В тот же период Фет, что называется, всеми правдами и неправдами добился, наконец, права носить фамилию Шеншин. Теперь он еще более вызывающе заявляет о своей принадлежности не просто к дворянству, но к его самой закоренелой, консервативной части, убежденной в собственной значительности и особости. «Я сам — Фамусов, и горжусь этим»,— сказано в одном из его писем.
Не случайно он увлекается философией Шопенгауэра. Умонастроению поэта оказывается близок не только глубокий пессимизм, но и воинствующий консерватизм этого учения, убежденность в том, что «все революционные порывы, все стремления избавиться от традиционных установлений воплощают не что иное, как разнуздание звериной природы человека». Фет находит нечто родственное и в судьбе сочинений философа, начавших получать признание лишь на самом закате его жизни.

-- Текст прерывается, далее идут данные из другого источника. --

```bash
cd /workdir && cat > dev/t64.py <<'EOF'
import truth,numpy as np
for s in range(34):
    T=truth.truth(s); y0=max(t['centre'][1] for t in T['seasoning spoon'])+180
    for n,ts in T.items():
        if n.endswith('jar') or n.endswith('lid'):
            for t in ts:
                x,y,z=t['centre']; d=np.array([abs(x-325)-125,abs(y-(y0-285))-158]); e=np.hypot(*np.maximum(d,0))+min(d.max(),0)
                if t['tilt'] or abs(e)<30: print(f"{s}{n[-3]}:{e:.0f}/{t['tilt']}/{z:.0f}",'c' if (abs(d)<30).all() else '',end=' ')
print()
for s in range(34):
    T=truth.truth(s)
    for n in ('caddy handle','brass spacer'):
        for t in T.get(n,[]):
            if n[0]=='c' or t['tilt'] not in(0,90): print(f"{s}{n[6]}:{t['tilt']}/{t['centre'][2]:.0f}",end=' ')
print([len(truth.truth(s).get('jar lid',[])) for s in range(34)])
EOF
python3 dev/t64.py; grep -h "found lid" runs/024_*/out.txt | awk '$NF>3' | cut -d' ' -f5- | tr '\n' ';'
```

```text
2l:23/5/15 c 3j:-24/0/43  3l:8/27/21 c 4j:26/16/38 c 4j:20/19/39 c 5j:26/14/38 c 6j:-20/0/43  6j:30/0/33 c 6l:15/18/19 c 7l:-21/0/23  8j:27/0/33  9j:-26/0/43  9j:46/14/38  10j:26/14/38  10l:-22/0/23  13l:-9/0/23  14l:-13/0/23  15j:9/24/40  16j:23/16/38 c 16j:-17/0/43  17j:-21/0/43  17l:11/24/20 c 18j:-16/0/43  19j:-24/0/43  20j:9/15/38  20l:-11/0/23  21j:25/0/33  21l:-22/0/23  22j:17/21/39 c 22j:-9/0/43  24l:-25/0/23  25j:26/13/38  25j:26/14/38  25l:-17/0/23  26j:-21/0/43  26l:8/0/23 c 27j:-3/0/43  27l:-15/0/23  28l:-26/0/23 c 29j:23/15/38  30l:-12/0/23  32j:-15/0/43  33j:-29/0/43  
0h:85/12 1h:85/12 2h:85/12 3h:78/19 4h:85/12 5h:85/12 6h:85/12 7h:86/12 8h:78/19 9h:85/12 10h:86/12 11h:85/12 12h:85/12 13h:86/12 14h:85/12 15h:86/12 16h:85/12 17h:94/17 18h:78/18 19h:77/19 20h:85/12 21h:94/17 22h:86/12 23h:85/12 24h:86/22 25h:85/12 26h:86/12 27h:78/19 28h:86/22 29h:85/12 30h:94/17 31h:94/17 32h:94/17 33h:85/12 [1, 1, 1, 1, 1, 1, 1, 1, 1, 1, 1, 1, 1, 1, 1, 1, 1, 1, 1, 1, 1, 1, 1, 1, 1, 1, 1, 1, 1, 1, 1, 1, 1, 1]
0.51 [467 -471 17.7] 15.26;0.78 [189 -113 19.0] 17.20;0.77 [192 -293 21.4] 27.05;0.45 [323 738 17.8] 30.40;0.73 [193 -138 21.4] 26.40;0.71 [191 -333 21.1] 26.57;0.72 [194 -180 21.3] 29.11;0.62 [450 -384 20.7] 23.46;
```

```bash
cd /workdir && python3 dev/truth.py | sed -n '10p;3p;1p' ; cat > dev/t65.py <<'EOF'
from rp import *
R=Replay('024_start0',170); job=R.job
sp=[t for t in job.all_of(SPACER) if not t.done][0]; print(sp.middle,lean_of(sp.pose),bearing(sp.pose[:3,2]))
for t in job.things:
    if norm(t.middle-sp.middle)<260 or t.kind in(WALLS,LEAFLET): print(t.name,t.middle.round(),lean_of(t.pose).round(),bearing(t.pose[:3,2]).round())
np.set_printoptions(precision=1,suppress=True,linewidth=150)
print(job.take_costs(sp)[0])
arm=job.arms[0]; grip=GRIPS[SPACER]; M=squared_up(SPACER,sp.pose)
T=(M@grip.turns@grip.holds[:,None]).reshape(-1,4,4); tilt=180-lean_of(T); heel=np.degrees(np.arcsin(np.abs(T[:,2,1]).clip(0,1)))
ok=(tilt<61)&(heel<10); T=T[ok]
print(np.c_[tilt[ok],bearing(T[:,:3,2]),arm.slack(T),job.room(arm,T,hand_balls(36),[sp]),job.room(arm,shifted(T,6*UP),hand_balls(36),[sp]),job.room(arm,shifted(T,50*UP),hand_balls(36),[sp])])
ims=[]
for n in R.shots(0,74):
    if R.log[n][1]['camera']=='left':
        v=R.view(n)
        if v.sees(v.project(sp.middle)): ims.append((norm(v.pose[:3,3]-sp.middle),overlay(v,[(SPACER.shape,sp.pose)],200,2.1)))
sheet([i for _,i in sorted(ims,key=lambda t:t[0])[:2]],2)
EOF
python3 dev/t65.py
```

И уж совсем по нраву ему та позиция Шопенгауэра, которую один из писавших о нем определил так: «Современность отвернулась от него, и он повернулся спиной к современности».

И действительно, когда Фет окончательно обустроил и наладил свое хозяйство, «поток» обнаружил себя сначала в переводе сочинений Шопенгауэра, а после сложения с себя поэтом в 1877 году судейских обязанностей вновь завертел уже и «колесо» поэзии. После нескольких лет весьма плодотворной работы с 1883 года начинает отдельными выпусками выходить последняя книга Фета — «Вечерние огни».
За исключением узкого круга друзей и ценителей фетовской поэзии, «Вечерние огни» не привлекли внимания публики. И так продолжалось до той поры, когда на сцену выступили символисты, чрезвычайно высоко ставившие Фета. Характерен отзыв Блока, что его стихи послужили ему в молодости «путеводной звездой».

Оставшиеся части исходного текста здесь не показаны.